And in terms of current, what current will be crossing the transistor?


Thank you.
 

Hi,

As you wrote: To make the NMOS conductive V_gs needs to be higher than the V_gs_th.
It needs to be a couple if volts higher. The datasheet tells you details.

The voltage drop V_DS depends on the current. If the High side FET is OFF, then there is about zero current, thus about zero voltage drop.
When there is current at the output, then this will determine the voltage drop ... according Ohm's law using R_ds_on.

Your headline talks about "switch" which means "digital" operation. Either ON or OFF.
But in the text you talk about "analog" design. Not "switching".


Klaus
 

The voltage drop on a MOSFET is Vds=Rdson*I, where Rdson is a MOSFET resistance in ON state, and I is the current.
It determines the power dissipation P=Vds^2/Rdson, and power efficiency of a DC-DC converter (static power dissipation part).
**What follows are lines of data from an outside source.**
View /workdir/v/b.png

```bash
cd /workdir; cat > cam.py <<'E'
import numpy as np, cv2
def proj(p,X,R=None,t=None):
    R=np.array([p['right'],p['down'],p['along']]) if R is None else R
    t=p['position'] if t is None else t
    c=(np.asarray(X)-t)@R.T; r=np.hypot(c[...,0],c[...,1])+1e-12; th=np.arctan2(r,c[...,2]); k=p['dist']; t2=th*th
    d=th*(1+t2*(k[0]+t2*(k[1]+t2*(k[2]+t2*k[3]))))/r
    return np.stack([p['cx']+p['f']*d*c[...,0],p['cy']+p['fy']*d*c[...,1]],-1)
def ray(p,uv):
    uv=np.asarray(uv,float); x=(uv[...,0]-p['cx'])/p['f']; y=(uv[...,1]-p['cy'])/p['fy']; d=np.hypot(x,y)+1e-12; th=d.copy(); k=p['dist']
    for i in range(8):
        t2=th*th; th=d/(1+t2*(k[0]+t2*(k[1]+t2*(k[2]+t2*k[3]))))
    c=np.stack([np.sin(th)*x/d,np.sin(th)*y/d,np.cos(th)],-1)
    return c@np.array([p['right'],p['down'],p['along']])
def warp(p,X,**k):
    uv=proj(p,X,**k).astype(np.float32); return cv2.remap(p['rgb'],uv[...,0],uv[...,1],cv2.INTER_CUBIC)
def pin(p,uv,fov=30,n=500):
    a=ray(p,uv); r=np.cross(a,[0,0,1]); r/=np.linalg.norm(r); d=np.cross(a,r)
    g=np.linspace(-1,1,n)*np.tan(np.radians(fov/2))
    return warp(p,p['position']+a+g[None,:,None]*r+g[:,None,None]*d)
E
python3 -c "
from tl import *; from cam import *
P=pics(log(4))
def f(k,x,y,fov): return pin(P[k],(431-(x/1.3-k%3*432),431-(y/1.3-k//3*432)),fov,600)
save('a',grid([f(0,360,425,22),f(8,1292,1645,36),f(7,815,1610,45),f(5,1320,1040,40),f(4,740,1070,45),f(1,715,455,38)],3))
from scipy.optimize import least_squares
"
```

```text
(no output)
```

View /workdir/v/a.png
In power FETs, typical Rdson resistance is in 1-100 mOhm range.
Typical currents (in DC-DC converters) is from fraction of amp to several amps.

In an inverter, one of the MOSFETs is closed, so the current is zero, and voltage drop on the open MOSFET is zero too - so that output voltage is equal to Vss or Vdd voltage.
 

You just contradicted yourself. If there is a I*Rds voltage drop, then the output voltage can’t possibly be Vdd or Vss.

Further, the voltage across the open FET is not zero, it’s Vdd(or Vss) minus the output voltage.
 

You just contradicted yourself. If there is a I*Rds voltage drop, then the output voltage can’t possibly be Vdd or Vss.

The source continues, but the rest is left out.